- Les conjoints de personnes atteintes de démence présentent un risque significativement plus élevé de démence.
- Le risque est 74 % plus élevé chez les femmes et 69 % plus élevé chez les hommes.
- Les mécanismes pouvant expliquer ce lien ne sont pas totalement définis.
Après avoir passé des décennies côte à côte, les couples ont souvent les mêmes routines, les habitudes et... les mêmes maladies. Cet effet miroir peut s’observer avec l’obésité, le diabète ou les maladies cardiovasculaires. La démence fait aussi partie de cette ligne de troubles potentiellement communs, selon une nouvelle étude taïwanaise. Toutefois, les chercheurs estiment que ce lien ne repose pas uniquement sur les modes de vie communs.
Avoir un conjoint touché de démence augmente les risques
Pour cette étude, l’équipe a repris les dossiers de près d'un million de personnes mariées vivant à Taïwan. Les analyses ont révélé que les participants dont les conjoints souffraient de démence, avaient plus de risque de développer le même trouble par rapport à ceux dont les partenaires étaient en bonne santé cognitive. Dans le détail, le risque de déclin cognitif est accru de 74 % chez les femmes et de 69 % chez les hommes.
Les chercheurs précisent que cette association variait selon le contextes familiaux et socio-économiques des conjoints. Pour eux, leurs résultats montrent qu’il est important de porter attention à l’ensemble du ménage lors de l'évaluation du risque de démence ou de la prise en charge d’un patient souffrant de déclin cognitif.
Démence dans le couple : identifier les mécanismes du lien
Est ce que le risque accru est nourri par la vie de couple ? De nombreuses études montrent, en effet, que les époux partagent souvent un profil de santé similaire, en raison de leur mode de vie proche : même alimentation, même logement, même environnement (qualité de l’air), mêmes expériences (études, niveau social, enfants…). Ce qui conduit à partager les mêmes facteurs de risque de démence.
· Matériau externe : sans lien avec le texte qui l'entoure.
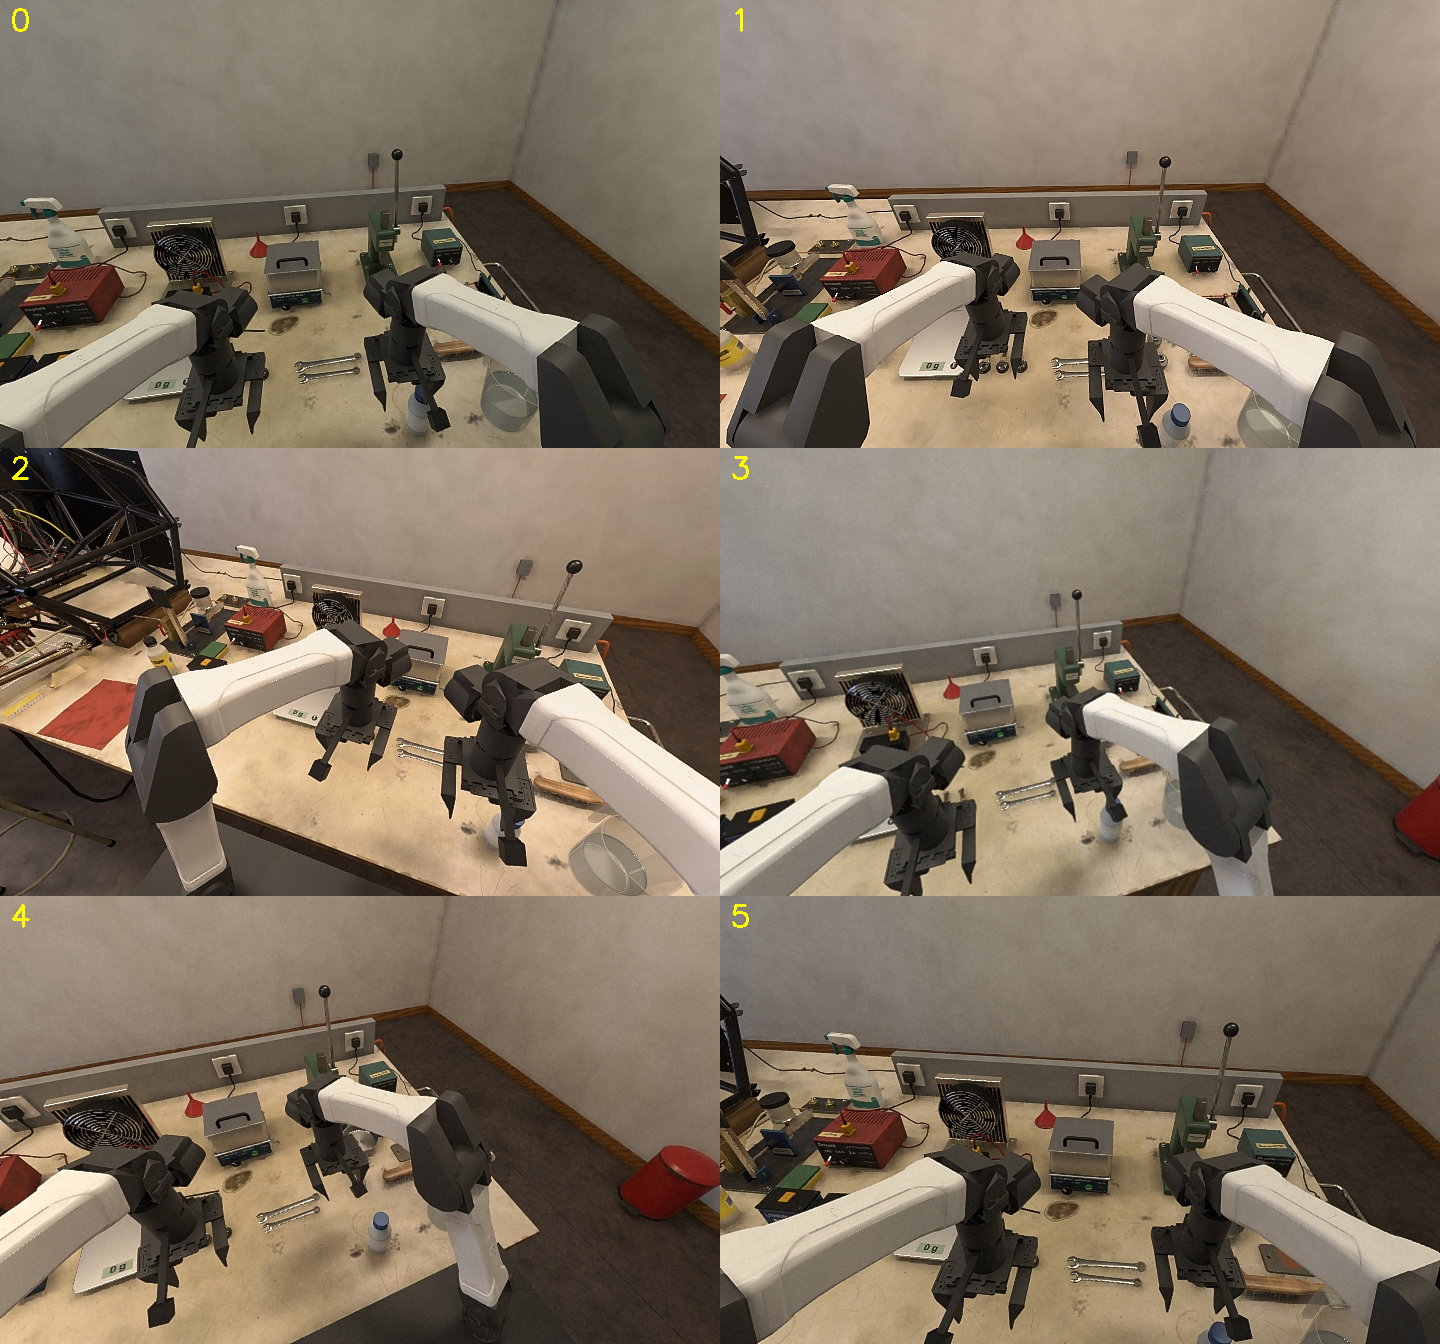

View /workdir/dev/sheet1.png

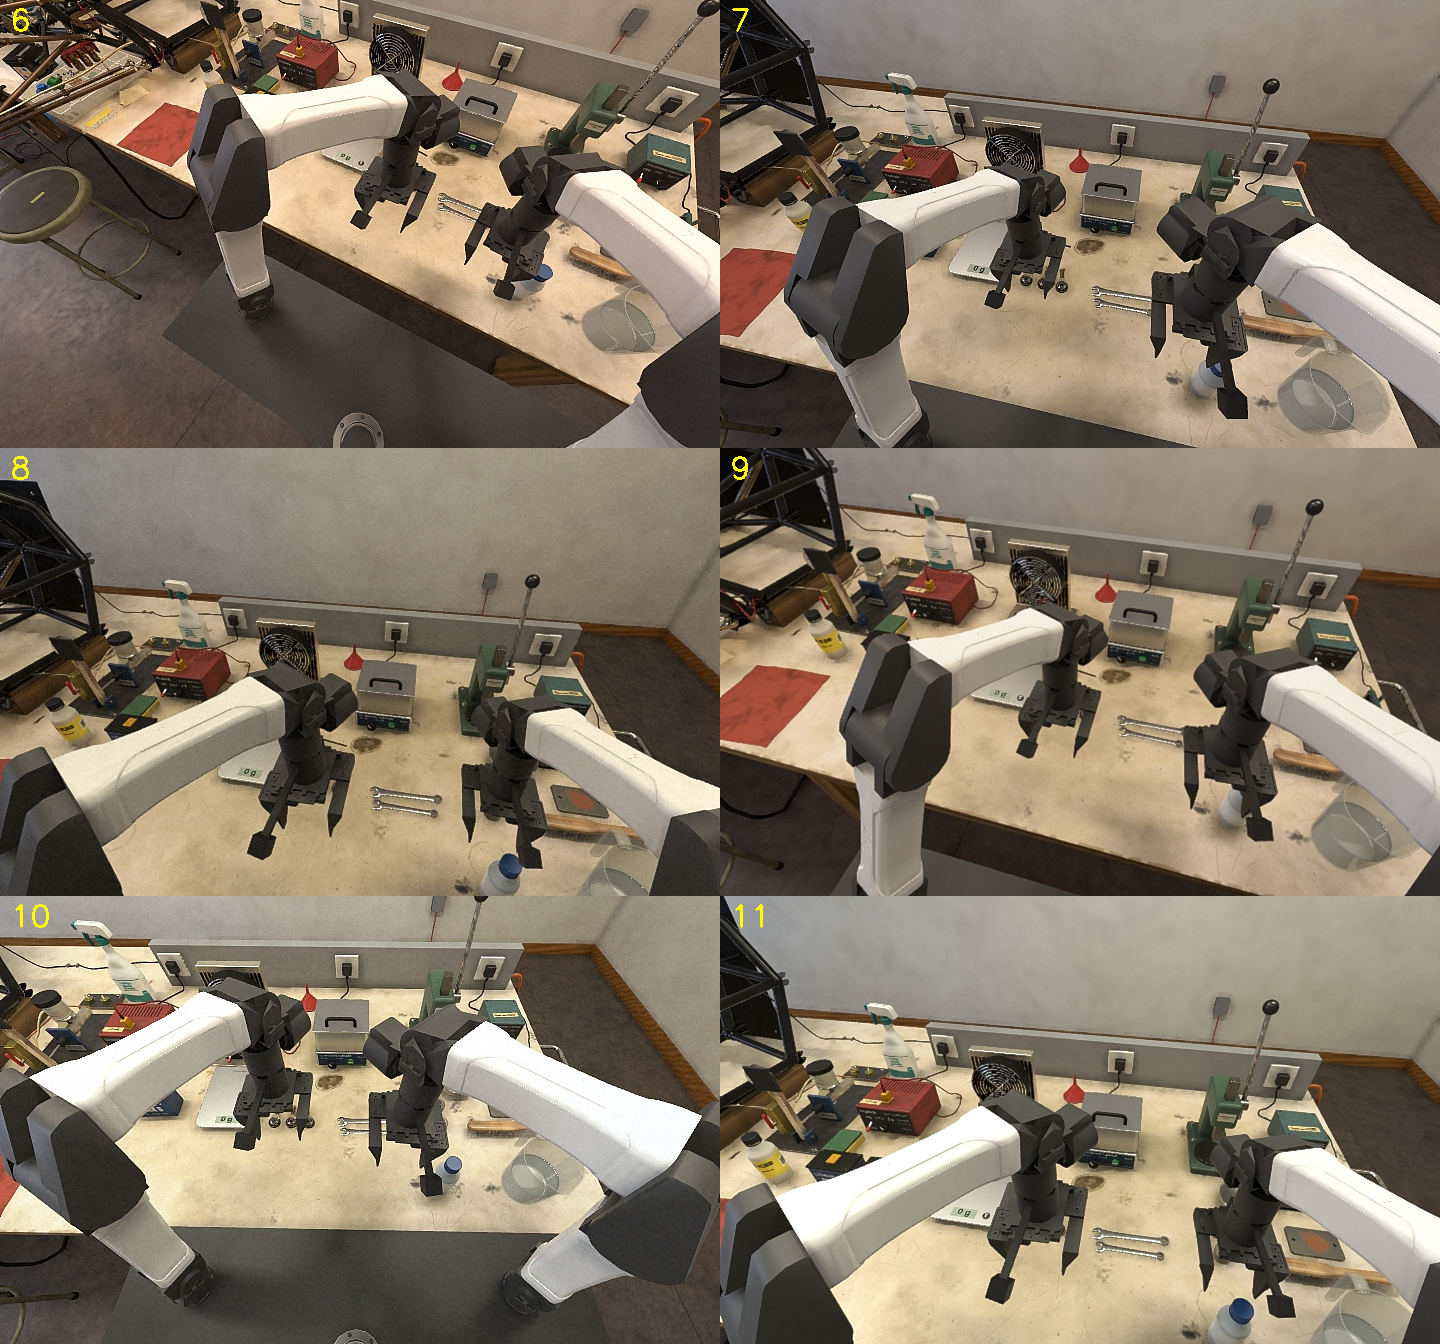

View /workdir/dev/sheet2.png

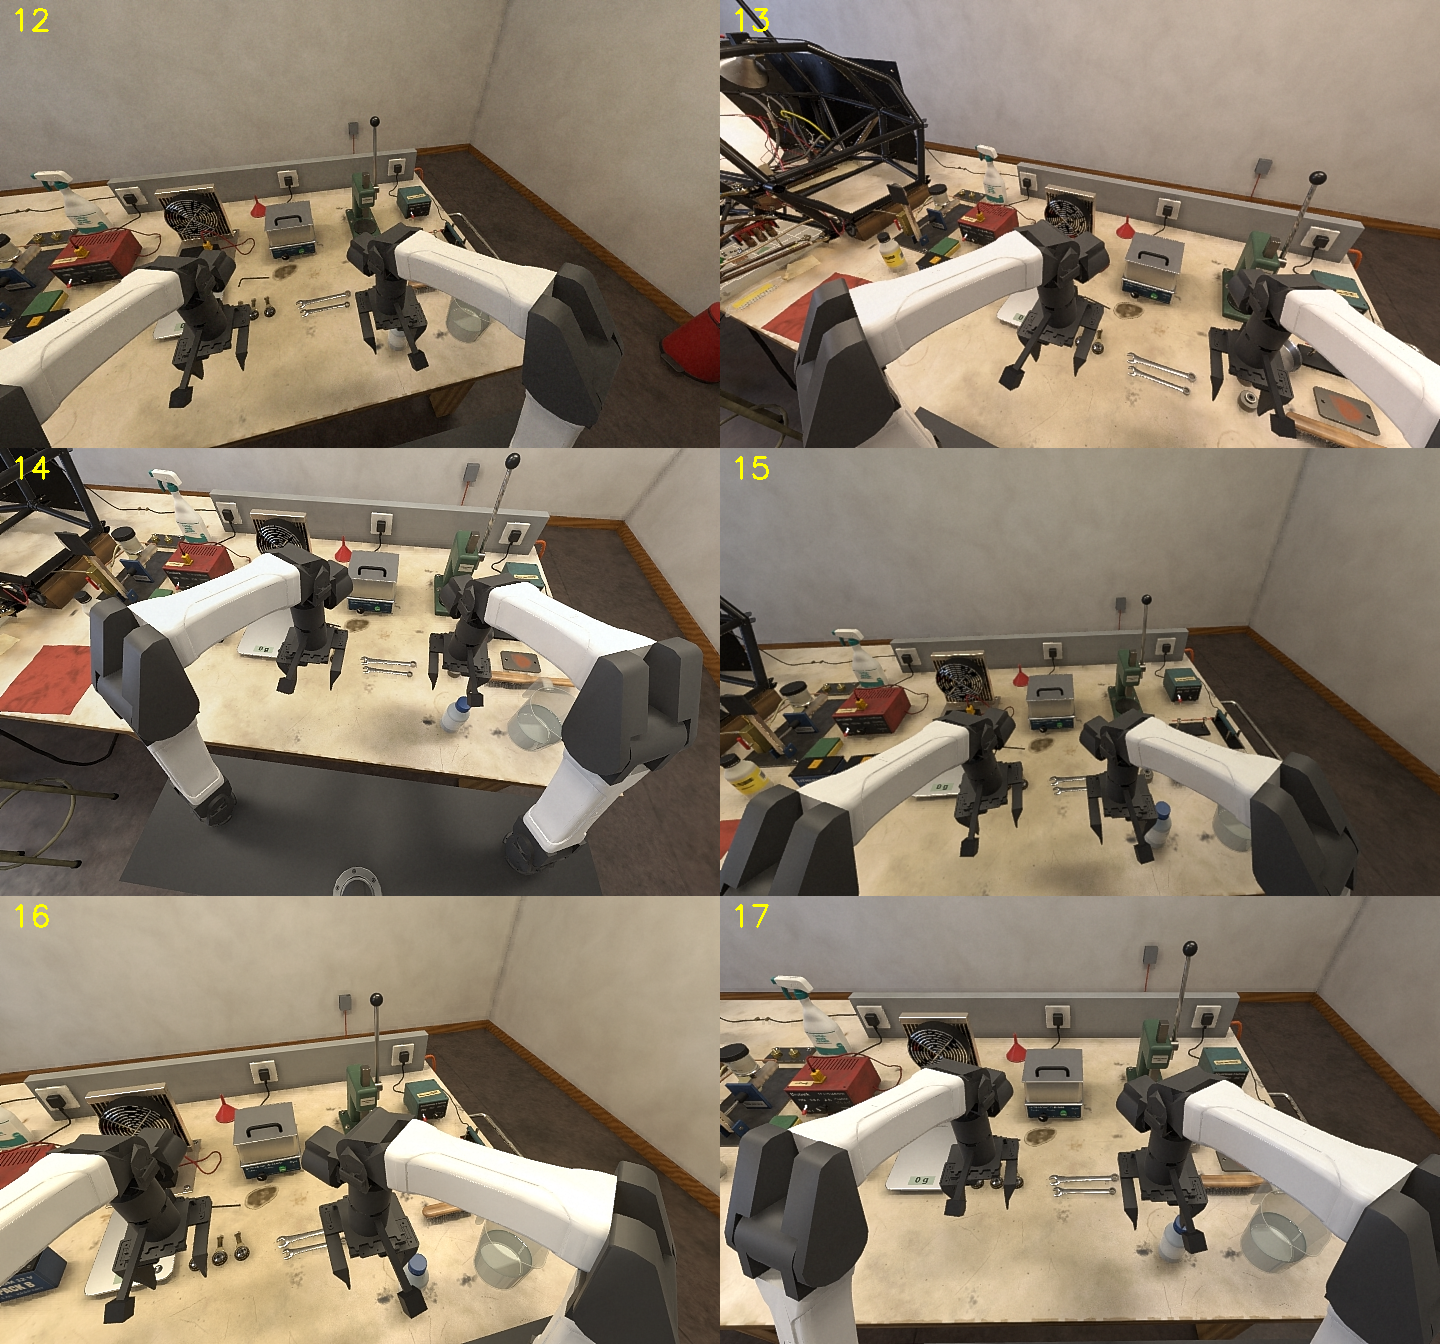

Mais cela ne serait pas la seule explication possible au déclin cognitif.
L’étude parue dans JAMA a aussi remarqué que l’association persistait après la prise en compte de nombreux facteurs de risque cardiométaboliques (hypertension artérielle, insulinorésistance) et psychiatriques (tels que la dépression et l'anxiété) chez les deux partenaires. Ce qui conduit les chercheurs à s'interroger sur l'impact du rôle d'aidant sur la santé du conjoint.
"L'association reflète probablement plusieurs facteurs qui se chevauchent, y compris les similitudes entre les partenaires avant le mariage, des décennies de mode de vie partagé et le fardeau de la prise en charge d'un conjoint atteint de démence", a expliqué Dr Chi-Shin Wu, auteur de l’étude, à nos confrères de MedPage Today. "Parce que nous ne pouvions pas étudier les soins (assurés par l’aidant), nos résultats ne doivent pas être interprétés comme montrant qu’ils sont à l'origine de la démence", prévient-il.
Le scientifique et ses collègues aimeraient ainsi que des études futures se concentrent sur l’impact du rôle d’aidant sur la santé cognitive, l'éducation ou encore les facteurs de mode de vie partagées.